30 year conventional, then refi and do a 15 year when rates drop, then pay it off early.
And don't max out with vehicle and toy loans which will prohibit the ability to move to a 15 year mtg when the time comes. Or as stated above, straight to 15 year if you can swing it.
That’s not necessarily true. I’ll take my 2.95% fixed 30 year and pay that as long as possible, while putting the extra money in t bills paying me 5.40% and state tax deductible.
 
20% down, if you cant, I wouldnt buy it, just my .02. Then as someone stated above, 30yr on bi-weekly payments. Make each payment just enough to equal one extra payment per year.......pay off in 20 years.....
 
I'd put as much down as you can, unless you have someplace safer to invest the difference at the same rate you're paying someone else. I would NOT do an ARM and bet the rate goes down. Buy now and re-finance later isn't a penny-ante, safe bet either; it's expensive and if your home decreases in value it can't be done without another infusion of cash.
 
20% down, if you cant, I wouldnt buy it, just my .02. Then as someone stated above, 30yr on bi-weekly payments. Make each payment just enough to equal one extra payment per year.......pay off in 20 years.....
I wouldnt let not being able to swing 20% stop you from buying.
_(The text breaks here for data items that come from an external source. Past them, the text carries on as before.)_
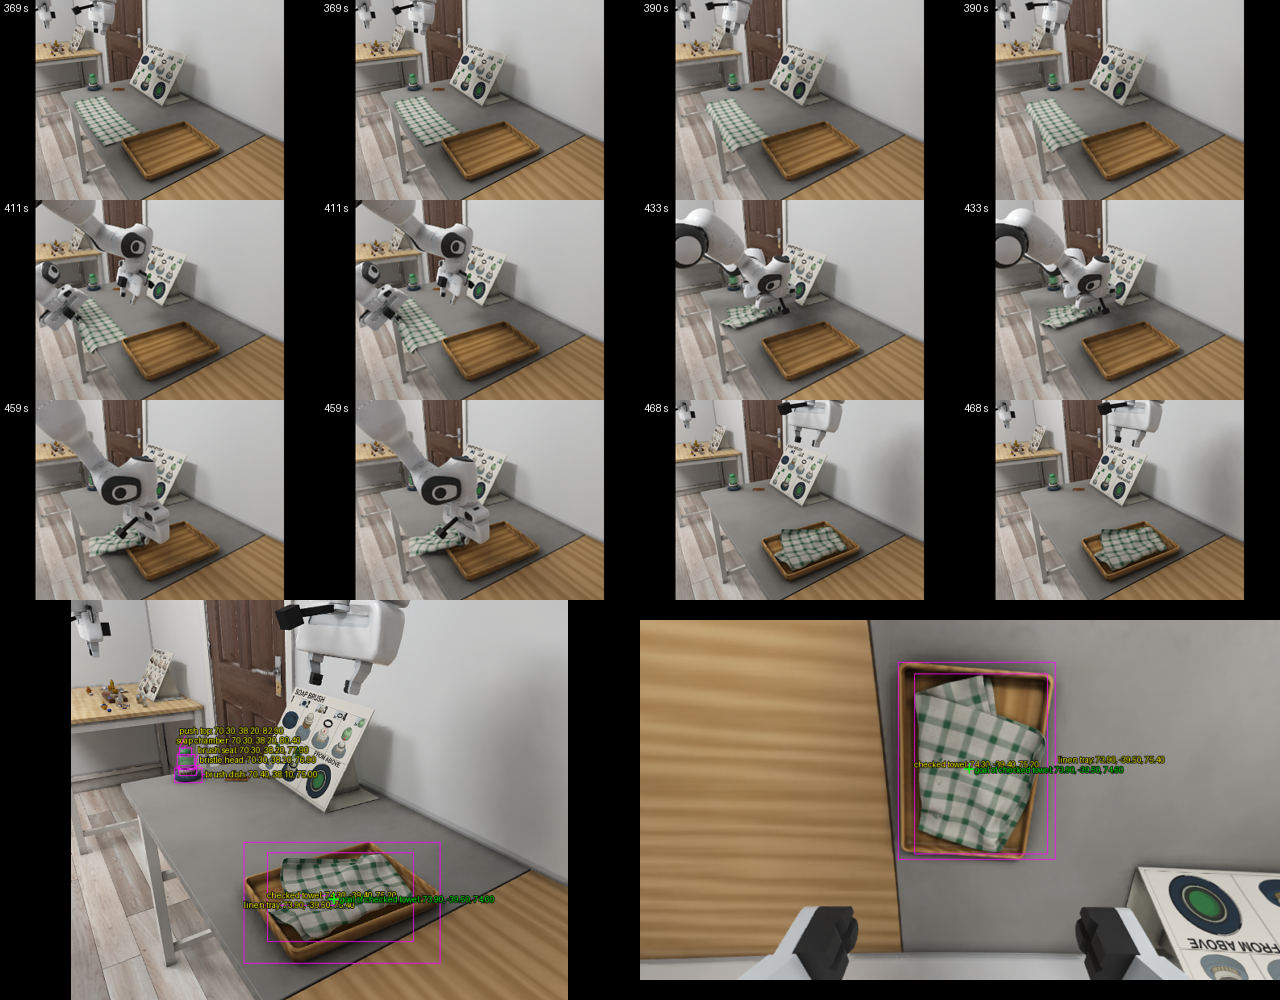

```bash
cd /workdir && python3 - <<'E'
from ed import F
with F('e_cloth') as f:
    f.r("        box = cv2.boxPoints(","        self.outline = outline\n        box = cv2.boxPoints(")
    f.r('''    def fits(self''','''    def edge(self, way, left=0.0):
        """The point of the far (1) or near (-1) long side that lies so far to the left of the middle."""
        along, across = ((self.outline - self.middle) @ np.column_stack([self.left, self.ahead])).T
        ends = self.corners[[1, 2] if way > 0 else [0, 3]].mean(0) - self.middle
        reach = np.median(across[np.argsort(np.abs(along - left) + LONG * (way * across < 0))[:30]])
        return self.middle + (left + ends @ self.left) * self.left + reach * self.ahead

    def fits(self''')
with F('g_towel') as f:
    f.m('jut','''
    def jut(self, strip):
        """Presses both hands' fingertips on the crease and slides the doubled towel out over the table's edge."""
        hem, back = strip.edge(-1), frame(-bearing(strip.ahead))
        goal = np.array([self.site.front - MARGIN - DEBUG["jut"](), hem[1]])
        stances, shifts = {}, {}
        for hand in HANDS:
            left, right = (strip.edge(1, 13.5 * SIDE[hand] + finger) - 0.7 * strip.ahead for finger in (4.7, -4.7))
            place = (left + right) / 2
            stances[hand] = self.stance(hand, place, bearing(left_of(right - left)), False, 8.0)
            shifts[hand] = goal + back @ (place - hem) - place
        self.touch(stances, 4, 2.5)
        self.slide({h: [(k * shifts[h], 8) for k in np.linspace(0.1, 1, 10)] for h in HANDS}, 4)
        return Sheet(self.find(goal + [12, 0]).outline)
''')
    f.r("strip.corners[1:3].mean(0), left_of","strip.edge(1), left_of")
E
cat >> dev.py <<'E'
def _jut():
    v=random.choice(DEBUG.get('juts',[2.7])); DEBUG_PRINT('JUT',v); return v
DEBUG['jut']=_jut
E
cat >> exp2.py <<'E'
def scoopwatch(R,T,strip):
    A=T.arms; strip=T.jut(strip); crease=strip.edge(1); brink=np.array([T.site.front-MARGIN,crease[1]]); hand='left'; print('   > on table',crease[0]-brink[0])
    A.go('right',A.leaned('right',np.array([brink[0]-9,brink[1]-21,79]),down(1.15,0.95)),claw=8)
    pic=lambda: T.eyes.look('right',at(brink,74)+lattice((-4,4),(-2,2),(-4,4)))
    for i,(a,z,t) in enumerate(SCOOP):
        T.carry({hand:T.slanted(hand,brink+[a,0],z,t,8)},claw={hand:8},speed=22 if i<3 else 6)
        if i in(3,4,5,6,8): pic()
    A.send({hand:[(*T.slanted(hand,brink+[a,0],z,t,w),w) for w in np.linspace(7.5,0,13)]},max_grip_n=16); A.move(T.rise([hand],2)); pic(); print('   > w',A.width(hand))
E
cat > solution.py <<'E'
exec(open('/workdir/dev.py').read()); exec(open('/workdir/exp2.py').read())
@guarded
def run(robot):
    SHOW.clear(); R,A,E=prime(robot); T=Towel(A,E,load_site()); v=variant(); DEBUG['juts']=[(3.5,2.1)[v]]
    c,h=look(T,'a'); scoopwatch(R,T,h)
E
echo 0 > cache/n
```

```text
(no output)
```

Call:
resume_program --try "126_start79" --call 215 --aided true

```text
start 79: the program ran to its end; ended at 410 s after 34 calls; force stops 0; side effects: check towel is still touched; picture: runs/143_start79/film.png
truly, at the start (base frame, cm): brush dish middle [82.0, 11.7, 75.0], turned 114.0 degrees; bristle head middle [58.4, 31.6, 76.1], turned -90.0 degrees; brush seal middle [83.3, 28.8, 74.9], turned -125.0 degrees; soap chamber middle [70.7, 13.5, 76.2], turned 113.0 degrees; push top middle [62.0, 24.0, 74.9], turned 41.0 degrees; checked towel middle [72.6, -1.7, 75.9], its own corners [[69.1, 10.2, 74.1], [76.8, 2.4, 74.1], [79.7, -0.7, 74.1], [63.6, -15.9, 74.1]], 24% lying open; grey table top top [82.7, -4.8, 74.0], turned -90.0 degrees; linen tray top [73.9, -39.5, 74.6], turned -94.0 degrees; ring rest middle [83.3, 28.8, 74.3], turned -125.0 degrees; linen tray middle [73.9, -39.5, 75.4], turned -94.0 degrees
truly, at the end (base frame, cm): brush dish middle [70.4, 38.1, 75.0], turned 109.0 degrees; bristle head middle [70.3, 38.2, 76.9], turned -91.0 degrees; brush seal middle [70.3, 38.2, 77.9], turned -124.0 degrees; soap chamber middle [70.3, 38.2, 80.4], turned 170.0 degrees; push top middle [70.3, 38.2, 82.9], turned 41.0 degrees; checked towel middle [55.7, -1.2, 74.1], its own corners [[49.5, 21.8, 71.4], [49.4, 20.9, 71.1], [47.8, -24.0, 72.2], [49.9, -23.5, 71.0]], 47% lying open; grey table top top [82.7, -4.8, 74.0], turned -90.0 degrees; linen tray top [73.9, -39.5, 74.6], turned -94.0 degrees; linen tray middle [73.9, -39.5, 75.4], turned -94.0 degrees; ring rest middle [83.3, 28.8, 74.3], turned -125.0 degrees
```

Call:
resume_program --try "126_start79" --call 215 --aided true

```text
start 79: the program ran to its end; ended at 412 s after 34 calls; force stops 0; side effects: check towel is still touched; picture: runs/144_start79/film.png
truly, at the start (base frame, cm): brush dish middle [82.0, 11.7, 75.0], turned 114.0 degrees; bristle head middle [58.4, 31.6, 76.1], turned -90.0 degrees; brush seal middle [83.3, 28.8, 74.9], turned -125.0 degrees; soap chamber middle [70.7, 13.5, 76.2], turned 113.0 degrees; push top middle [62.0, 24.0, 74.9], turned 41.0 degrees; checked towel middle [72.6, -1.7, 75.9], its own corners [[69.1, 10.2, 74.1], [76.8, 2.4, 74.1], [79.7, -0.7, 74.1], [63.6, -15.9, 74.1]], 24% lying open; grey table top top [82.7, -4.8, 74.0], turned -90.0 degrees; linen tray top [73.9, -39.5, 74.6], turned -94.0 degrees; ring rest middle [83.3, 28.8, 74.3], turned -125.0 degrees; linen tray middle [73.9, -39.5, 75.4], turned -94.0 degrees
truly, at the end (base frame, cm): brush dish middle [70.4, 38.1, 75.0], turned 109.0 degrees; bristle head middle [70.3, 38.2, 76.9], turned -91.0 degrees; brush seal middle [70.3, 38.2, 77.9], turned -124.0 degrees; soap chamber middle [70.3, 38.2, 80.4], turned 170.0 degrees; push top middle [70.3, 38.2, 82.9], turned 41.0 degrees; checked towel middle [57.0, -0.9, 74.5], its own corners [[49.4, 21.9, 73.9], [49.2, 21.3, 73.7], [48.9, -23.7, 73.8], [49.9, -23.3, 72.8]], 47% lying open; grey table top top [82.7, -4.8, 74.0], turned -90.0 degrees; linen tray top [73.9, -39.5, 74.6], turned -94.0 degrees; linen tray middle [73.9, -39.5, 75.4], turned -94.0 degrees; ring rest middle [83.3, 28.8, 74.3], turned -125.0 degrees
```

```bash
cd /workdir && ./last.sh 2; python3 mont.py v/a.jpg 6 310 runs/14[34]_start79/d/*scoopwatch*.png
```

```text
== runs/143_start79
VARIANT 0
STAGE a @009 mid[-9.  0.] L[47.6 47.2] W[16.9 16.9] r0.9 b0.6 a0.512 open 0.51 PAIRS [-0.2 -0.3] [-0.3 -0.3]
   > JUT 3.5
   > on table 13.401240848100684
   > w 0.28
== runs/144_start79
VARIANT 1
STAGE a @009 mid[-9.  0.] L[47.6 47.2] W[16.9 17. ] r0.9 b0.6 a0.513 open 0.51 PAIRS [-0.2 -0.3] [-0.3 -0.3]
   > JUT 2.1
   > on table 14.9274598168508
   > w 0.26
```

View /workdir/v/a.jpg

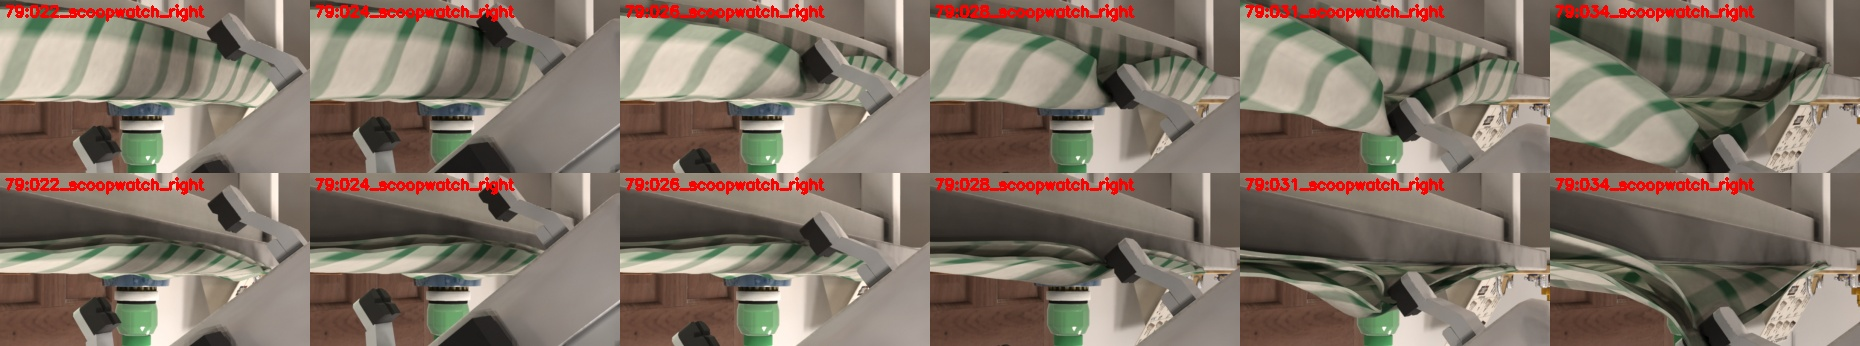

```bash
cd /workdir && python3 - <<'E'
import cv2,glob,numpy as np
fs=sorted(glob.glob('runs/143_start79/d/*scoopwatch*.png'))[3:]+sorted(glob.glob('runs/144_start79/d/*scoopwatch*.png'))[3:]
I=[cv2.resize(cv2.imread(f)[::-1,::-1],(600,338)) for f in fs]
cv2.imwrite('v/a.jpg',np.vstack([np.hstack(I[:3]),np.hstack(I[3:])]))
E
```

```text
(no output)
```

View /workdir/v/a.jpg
I followed the Dave Ramsay approach...that dude cost me 200K. If you have truly, honestly ran the numbers and you can swing it, buy as soon as you can. Time in the market beats timing it.
 
I’ll just say… if you haven’t bought a house before, the closing costs and subsequent moving costs are shocking the first time. And furnishing and stocking it can suck up any extra income for a long time. And in today’s market, the banks usually want you to have cash reserves. They may not let you zero out your savings. Just because you have $100,000 in the bank doesn’t mean it is all available for a down payment.

That said, it’s pretty rare for a first time buyer to put down 20%. Great if you can do it though.
 
I wouldnt let not being able to swing 20% stop you from buying.

I followed the Dave Ramsay approach...that dude cost me 200K. If you have truly, honestly ran the numbers and you can swing it, buy as soon as you can. Time in the market beats timing it.
Can you elaborate on how DR cost you $200k? Genuinely curious.
 
Can you elaborate on how DR cost you $200k? Genuinely curious.
Followed his advice and couldn't meet it to buy in 2018/2019. Instead of putting 5% down and doing 30 year, I thought I had to do a 20% down 15 year to "be smart with my money." Housing went ballistic and I ended up paying 180K more for a house than if I would have bought when I could have swung it. In the end, I basically ended up putting 10% and doing a 30 year anyways.

I dont think Daves advice is all bad, and he is great for people that have little to no self control but I think his advice on houses is out of whack.